Welcome to the MyEclipse Hibernate and Spring tutorial. This
tutorial is meant to be a quick overview of how using both
Hibernate and Spring in the same project works in MyEclipse.
Before starting this tutorial, we encourage you to start with
first the individual
Introduction to Hibernate and
Introduction to Spring tutorials in the
Resources section that covers the
individual technologies in more detail. The project used in this
tutorial will be similar to the one used in the
Introduction to Hibernate.
The use of Spring with Hibernate will be shown in this tutorial
by creating a layer of abstraction between our persistence code
(Hibernate) and our business logic. The business logic in most
cases will be the "stuff the web application does", for
simplicity sake, in this example it is our
main method. By adding this level of abstraction, we can
use Spring to control the real persistence engine that is plugged
in behind the scenes and used by our business code (main method).

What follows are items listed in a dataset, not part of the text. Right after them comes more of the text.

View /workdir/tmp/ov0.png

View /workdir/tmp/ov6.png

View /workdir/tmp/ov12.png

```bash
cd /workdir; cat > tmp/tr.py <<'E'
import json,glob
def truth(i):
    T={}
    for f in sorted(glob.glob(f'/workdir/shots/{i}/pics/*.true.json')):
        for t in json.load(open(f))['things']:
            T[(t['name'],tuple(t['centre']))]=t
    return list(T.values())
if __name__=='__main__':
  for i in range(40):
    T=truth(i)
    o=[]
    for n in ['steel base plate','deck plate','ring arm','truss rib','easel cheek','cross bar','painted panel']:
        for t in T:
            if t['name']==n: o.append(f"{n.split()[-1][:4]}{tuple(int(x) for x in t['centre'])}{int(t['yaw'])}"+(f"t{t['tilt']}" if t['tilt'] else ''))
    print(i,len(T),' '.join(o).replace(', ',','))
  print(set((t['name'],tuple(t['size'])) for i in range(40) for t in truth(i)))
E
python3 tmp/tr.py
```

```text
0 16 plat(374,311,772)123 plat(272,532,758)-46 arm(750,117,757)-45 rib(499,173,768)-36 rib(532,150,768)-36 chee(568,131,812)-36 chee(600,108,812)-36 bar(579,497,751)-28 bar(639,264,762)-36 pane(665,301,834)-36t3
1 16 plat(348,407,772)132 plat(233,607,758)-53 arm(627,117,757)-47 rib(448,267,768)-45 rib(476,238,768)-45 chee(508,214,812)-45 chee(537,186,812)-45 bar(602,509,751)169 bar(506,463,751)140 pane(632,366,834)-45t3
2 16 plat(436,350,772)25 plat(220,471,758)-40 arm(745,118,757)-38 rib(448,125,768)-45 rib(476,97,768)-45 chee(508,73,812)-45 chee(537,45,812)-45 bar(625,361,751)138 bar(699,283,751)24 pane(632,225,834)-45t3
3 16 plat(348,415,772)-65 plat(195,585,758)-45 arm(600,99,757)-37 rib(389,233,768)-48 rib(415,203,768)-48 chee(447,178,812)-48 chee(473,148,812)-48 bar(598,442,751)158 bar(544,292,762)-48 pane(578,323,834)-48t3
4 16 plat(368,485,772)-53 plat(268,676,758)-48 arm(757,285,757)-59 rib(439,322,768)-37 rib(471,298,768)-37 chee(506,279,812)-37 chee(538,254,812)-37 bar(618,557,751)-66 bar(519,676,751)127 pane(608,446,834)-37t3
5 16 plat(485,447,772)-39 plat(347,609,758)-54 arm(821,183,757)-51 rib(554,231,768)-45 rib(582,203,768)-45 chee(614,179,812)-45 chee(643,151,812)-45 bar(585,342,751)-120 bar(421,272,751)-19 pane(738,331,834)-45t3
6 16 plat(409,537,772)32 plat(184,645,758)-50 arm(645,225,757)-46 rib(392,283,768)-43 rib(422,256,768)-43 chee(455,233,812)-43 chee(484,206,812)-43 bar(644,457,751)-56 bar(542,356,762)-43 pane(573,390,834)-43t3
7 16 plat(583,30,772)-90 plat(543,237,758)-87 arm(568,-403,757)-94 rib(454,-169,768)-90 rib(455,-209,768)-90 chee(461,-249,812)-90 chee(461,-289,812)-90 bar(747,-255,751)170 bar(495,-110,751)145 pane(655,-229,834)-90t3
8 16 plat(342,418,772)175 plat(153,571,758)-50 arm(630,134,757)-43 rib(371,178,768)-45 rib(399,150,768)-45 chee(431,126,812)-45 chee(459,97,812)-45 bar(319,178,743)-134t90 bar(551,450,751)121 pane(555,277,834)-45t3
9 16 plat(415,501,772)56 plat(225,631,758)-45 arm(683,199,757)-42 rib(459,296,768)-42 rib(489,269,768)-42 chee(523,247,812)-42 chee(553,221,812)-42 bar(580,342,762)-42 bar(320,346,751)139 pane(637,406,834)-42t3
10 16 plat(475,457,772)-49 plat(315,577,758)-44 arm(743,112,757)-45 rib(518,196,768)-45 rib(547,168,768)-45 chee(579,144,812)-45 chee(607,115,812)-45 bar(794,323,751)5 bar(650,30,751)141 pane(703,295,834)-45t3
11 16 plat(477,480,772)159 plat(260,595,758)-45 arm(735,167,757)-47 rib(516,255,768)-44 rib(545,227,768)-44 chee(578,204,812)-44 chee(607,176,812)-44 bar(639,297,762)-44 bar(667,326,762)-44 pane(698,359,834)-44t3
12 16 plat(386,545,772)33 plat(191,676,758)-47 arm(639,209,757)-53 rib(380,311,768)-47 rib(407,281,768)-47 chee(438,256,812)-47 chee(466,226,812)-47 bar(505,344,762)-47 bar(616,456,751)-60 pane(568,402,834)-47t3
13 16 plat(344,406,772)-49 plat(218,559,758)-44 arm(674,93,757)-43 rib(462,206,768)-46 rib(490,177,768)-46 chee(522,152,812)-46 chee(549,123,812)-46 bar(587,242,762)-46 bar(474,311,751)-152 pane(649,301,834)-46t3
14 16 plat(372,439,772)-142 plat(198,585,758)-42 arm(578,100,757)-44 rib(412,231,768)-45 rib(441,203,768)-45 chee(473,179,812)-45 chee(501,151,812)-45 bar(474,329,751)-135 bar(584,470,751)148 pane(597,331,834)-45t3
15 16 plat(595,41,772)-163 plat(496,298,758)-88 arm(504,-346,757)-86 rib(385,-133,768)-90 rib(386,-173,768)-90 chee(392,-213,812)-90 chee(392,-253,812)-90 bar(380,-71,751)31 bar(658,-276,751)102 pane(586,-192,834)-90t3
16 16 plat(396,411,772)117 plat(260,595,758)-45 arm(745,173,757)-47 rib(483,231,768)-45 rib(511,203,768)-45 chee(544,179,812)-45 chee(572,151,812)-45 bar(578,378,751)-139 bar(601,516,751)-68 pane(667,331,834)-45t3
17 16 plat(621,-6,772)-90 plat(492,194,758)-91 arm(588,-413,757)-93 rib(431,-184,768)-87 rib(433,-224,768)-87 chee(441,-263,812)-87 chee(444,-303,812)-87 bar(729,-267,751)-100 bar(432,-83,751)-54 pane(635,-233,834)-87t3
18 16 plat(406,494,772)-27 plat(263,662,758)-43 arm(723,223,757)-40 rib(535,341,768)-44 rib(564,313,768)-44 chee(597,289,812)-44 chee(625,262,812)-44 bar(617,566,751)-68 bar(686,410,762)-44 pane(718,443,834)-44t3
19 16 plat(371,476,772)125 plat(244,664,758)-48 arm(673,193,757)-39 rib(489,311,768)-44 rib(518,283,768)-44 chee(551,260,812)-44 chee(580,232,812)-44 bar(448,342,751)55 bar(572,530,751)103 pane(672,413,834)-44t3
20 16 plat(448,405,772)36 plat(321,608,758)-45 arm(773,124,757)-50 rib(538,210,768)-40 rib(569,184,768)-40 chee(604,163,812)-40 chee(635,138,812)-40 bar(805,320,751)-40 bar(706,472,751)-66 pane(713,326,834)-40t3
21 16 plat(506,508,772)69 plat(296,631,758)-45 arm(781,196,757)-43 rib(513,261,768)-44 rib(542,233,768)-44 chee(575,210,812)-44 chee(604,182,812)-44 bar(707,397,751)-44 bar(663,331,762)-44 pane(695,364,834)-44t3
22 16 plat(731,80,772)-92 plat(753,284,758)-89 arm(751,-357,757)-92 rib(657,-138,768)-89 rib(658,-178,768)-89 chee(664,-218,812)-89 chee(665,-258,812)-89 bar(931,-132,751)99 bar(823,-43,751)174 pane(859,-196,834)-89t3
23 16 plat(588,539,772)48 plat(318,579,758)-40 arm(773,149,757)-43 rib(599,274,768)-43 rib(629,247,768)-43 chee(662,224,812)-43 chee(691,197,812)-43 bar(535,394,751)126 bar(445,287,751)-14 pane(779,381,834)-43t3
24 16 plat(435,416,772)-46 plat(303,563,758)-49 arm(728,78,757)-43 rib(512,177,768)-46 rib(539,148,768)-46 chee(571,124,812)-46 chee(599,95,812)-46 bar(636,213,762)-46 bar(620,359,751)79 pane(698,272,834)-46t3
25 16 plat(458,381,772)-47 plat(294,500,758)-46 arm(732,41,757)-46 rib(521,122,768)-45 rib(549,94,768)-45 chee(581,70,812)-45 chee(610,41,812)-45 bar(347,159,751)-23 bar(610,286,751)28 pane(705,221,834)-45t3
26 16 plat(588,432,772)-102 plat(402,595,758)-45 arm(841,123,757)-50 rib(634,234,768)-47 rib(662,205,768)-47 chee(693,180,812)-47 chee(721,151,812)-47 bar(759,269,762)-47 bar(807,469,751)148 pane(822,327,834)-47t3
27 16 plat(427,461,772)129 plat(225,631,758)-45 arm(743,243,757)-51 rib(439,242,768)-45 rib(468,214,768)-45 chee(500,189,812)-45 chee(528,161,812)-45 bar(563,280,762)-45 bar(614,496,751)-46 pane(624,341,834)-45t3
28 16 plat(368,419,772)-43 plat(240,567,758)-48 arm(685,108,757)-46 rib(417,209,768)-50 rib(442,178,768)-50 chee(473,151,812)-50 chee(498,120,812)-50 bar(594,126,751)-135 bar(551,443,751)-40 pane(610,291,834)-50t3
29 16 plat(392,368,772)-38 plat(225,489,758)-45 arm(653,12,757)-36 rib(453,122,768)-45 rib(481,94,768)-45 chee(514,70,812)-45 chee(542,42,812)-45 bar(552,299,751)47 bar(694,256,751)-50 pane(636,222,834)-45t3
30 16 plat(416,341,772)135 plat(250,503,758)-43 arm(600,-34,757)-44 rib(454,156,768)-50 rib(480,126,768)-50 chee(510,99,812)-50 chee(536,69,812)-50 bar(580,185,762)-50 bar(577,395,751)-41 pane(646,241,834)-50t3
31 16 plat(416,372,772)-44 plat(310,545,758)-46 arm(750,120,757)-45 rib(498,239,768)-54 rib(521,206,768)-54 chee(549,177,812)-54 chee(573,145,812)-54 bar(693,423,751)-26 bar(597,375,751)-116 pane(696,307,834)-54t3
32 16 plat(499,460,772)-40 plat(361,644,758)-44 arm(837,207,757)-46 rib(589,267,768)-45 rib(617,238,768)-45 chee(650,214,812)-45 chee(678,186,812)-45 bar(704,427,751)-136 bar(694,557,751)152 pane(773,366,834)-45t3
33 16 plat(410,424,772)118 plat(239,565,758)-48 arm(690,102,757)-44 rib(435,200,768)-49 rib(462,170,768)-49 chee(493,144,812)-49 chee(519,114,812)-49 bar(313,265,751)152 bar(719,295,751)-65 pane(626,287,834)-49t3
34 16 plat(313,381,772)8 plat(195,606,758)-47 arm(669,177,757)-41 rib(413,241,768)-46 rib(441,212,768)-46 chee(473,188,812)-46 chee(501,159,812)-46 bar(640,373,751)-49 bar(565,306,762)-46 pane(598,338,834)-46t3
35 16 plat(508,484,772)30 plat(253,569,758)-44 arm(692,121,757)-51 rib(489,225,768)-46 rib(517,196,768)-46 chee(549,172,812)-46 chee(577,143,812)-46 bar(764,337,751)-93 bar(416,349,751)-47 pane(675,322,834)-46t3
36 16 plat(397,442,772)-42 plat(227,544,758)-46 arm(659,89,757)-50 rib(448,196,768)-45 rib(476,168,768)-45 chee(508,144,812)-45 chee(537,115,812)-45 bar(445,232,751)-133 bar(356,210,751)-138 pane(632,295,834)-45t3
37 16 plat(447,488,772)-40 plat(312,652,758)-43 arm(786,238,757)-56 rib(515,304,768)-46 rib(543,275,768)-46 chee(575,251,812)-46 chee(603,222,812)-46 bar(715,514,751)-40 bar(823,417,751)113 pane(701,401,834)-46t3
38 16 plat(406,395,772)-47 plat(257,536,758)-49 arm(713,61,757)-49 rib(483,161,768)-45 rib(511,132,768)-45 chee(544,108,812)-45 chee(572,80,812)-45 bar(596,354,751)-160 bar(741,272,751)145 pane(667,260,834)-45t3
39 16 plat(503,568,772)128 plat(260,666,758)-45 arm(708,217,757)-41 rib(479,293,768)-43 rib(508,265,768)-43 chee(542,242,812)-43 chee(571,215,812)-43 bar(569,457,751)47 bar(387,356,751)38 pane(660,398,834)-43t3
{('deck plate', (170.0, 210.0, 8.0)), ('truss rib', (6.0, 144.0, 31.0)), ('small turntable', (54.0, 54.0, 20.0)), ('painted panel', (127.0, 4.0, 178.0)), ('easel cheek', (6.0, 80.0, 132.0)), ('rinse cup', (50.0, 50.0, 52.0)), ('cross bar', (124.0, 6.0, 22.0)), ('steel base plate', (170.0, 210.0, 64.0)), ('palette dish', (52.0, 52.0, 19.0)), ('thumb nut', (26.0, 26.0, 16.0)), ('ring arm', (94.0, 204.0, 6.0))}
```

For small applications this may seem inconsequential, but when
you start seeing how easy it is to swap out entire portions of
your code base using Spring by simply adjusting references in
your bean configuration file, it's easy to see how powerful this
tool can become. For the most obvious case, it makes testing much
easier. You are able to say swap in a persistence implementation
that makes all it's calls to an embedded DBMS or maybe logs all
it's activity. Then when the application is deployed to
production, the persistence implementation is switched back to
the code that makes use of the main DBMS and doesn't log anything
for performance reasons.
There are a myriad of possibilities when using Spring.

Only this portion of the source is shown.